More than 7% of newly diagnosed prostate cancer (PCa) patients present with metastases,¹ where the recent introduction of highly sensitive diagnostic and staging modalities (ie, prostate multiparametric MRI and prostate- specific membrane antigen–positron emission tomography [PSMA- PET]) into clinical practice substantially increased the likelihood of identifying patients with advanced disease.² This phenomenon would make the interpretation of long-term data on treatment and outcomes in advanced PCa patients more challenging since available trials are based on patients diagnosed and staged using conventional imaging techniques.^3,4 Many of the abstracts presented during the advanced PCa poster session at the recent AUA 2024 annual meeting in San Antonio (Texas) focused on the impact of PSMA-PET in both primary and secondary PCa staging. Here, analyses from a multi-institutional collaboration aimed at verifying whether findings observed in the conventional imaging era are still applicable in patients staged with molecular imaging. The authors reported that among patients with lymph node invasion at radical prostatectomy (RP), those with suspicious nodal lesions at preoperative PSMA-PET (miN1) had, in contrast to what had been previously observed for cN1 patients,⁵ worse cancer control outcomes after surgery (ie, biochemical failure), with the presence of multiple visible spots being an independent predictor of worse prognosis. These findings, if confirmed with long-term outcomes, may provide precious insight into optimal patient selection for surgical treatment and the need for a multimodal approach. Indeed, the identification of patients harboring a locally advanced rather than a systemic disease remains a critical issue in patients with PCa for optimal treatment strategies. A collaborative initiative of the European Association of Urology Robotic Urology Section Scientific Working Group aimed to identify optimal candidates for androgen deprivation therapy (ADT) in patients with persistently elevated PSA after surgery, given the lack of prospective data on this specific entity. After an interaction analysis between treatment groups (postoperative ADT vs no ADT), the authors concluded that patients with an estimated 10-year cancer-specific mortality risk of ≥ 6%, calculated with a multivariable model including pathological information, were those who benefited the most from systemic treatment.
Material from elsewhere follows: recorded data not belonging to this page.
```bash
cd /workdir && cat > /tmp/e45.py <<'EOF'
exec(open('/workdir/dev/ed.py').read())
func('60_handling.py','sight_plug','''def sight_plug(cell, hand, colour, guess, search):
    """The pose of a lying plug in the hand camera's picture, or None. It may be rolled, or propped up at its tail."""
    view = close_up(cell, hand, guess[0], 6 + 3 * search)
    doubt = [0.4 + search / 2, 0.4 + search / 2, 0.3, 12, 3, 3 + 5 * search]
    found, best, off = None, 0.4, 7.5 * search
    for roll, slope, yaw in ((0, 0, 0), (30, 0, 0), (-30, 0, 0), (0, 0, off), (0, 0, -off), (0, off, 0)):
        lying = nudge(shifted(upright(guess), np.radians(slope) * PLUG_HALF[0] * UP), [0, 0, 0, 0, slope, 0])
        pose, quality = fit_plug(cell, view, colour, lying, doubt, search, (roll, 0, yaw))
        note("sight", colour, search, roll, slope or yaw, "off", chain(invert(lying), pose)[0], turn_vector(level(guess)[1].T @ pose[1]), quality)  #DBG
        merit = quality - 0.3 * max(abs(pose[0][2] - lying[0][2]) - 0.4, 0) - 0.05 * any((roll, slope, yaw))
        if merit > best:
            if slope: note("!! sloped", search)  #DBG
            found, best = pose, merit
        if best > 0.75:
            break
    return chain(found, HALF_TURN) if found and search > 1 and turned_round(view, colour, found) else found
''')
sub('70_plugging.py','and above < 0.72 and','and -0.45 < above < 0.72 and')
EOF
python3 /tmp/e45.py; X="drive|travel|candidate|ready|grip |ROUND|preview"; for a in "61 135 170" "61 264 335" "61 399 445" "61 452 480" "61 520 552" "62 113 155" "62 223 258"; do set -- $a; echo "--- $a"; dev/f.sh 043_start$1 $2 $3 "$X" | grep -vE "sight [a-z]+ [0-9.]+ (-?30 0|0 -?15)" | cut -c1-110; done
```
As previously mentioned, the introduction of highly sensitive staging modalities would lead to a higher number of patients diagnosed with metastatic hormone- sensitive PCa (mHSPC). The latter represents a unique entity, given patients’ higher risk of ultimately dying from PCa and the introduction of novel antiandrogen-targeted agents into their treatment paradigm. Using real-world data, the European Network of Excellence for Big Data in Prostate Cancer (PIONEER) described the demographics, clinical characteristics, treatment patterns, and clinical outcomes of a large cohort of 94,261 patients with mHSPC. The main report was the lack of adherence to guideline-recommended treatment in approximately one-third of patients. Although real-world data provide a snapshot of what is happening in the community, interpretation of such data requires caution, as the actual percentage of patients receiving guideline-recommended treatment may have been diluted by the inclusion of elderly or comorbid patients in whom optimal treatment strategies may not be suitable. In this context, the increased risk of toxicities due to dose intensification treatment should not be underestimated. Results from 7 trials identified in the Yale University Open Data Access (YODA) repository evaluating treatment with abiraterone acetate (AA) in patients with metastatic castration-sensitive or castration-resistant PCa showed that AA did not significantly affect erectile function or sexual satisfaction assessed by the Functional Assessment of Cancer Therapy- Prostate questionnaire.

When discussing the potential benefit of local treatment in mHSPC,³ the role of cytoreductive RP in selected low metastatic burden patients represents a controversial topic. Here, a group of investigators evaluated the pathological response in patients treated with cytoreductive RP after neoadjuvant therapies. All patients received treatment with ADT (18.5%) vs ADT + AA (24.7%) vs ADT + apalutamide (24.7%) vs ADT + enzalutamide (9.9%) vs ADT + docetaxel (22.2%) prior to RP. The authors reported the presence of lymph node invasion in 42 (45.2%) patients and local recurrence in 2 (2.2%) patients, with Clavien-Dindo grade III to IV complications observed in 15 (16.1%) patients. Overall, ADT + apalutamide and ADT + docetaxel were associated with the lowest risk of lymph node invasion. The authors concluded that cytoreductive RP should be considered as an option for local treatment within a multidisciplinary discussion.

In conclusion, the advanced PCa abstract session showed that the management of these patients is an evolving field with several implications relative to the introduction of new imaging modalities and optimal treatment strategies still unclear.